So Taniguchi decided to return to Alameda and began volunteering at the Southern Alameda County Buddhist Church, where she later was hired.
Larry Gissible, a 60-year-old Union City resident and a consultant, said he first came to the church nine years ago to attend the “Buddhist Course for Busy People” class.
Although he was raised Methodist, two years later he joined the church and now serves as the religious and education chair.
“As I studied, I came to realize that Buddhism fit with the way I viewed the world,” Gissible said. “I also found the church fulfilled a social need.”
Gissible said the church has about 250 families on its membership roster, although its regular attendance is much smaller than that.

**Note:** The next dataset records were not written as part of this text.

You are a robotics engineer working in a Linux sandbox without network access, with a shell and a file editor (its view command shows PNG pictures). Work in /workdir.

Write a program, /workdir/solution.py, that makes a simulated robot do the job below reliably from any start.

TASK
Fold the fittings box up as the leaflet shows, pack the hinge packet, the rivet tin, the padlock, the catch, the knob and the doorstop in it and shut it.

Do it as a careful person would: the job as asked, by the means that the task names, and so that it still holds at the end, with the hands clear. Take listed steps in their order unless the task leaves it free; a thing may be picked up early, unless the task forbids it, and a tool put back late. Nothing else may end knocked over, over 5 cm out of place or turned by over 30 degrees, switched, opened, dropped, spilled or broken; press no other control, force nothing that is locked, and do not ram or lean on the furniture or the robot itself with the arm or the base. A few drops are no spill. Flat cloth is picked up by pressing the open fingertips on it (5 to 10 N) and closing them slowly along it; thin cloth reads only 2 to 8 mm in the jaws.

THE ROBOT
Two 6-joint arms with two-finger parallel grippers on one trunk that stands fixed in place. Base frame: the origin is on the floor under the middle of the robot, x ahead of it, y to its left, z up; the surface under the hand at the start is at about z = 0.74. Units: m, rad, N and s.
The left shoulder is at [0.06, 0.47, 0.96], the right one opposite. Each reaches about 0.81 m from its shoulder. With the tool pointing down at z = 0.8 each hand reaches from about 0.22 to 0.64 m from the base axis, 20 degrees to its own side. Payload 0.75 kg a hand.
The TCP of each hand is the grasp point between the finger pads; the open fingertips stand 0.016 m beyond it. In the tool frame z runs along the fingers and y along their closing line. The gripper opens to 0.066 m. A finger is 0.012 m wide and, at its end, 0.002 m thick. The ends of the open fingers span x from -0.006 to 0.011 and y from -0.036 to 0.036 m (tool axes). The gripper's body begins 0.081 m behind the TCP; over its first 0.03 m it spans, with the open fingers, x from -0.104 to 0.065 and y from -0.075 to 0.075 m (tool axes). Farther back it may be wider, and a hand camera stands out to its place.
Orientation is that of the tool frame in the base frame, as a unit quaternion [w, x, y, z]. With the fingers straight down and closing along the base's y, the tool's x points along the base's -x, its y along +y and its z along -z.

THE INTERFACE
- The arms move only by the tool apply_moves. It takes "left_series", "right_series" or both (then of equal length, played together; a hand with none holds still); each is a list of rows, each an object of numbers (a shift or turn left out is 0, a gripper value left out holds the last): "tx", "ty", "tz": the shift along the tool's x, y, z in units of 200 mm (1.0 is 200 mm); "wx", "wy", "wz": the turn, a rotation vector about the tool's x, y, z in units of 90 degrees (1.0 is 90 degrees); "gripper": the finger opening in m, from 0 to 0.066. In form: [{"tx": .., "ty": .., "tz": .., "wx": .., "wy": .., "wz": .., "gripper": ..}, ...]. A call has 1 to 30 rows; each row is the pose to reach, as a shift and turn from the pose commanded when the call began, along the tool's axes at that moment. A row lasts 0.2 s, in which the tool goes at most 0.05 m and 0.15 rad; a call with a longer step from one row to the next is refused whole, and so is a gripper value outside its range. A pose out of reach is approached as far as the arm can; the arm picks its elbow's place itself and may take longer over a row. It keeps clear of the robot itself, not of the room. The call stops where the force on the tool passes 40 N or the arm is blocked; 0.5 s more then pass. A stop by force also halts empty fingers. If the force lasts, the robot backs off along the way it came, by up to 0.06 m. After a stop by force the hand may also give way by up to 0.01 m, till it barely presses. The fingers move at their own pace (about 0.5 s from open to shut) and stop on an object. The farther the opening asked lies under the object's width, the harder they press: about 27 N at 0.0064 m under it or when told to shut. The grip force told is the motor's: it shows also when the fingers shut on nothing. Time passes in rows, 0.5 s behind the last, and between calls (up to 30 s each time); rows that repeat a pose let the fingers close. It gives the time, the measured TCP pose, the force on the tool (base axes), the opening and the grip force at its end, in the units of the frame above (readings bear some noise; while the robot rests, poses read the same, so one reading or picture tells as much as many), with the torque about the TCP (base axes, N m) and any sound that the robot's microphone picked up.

Since Taniguchi became resident minister in 2004, the church has had a resurgence, particularly with the children, he said.
“The children’s dharma classes are four times as big as they were (before Taniguchi arrived), and the attendance has doubled,” he said. “But the ‘Buddhist Course for Busy People’ is for anyone with an interest or curiosity about Buddhism. We’re seeking people from all levels and all backgrounds.”
“Buddhist Course for Busy People: Readings and Selected Buddhist Writings That Enhance the Quality of Life” is held from 7 to 9 p.m. every other Wednesday at the Southern Alameda County Buddhist Church, 32975 Alvarado-Niles Road. For more information, call (510) 476-1415 or visit http://www.sacbc.org.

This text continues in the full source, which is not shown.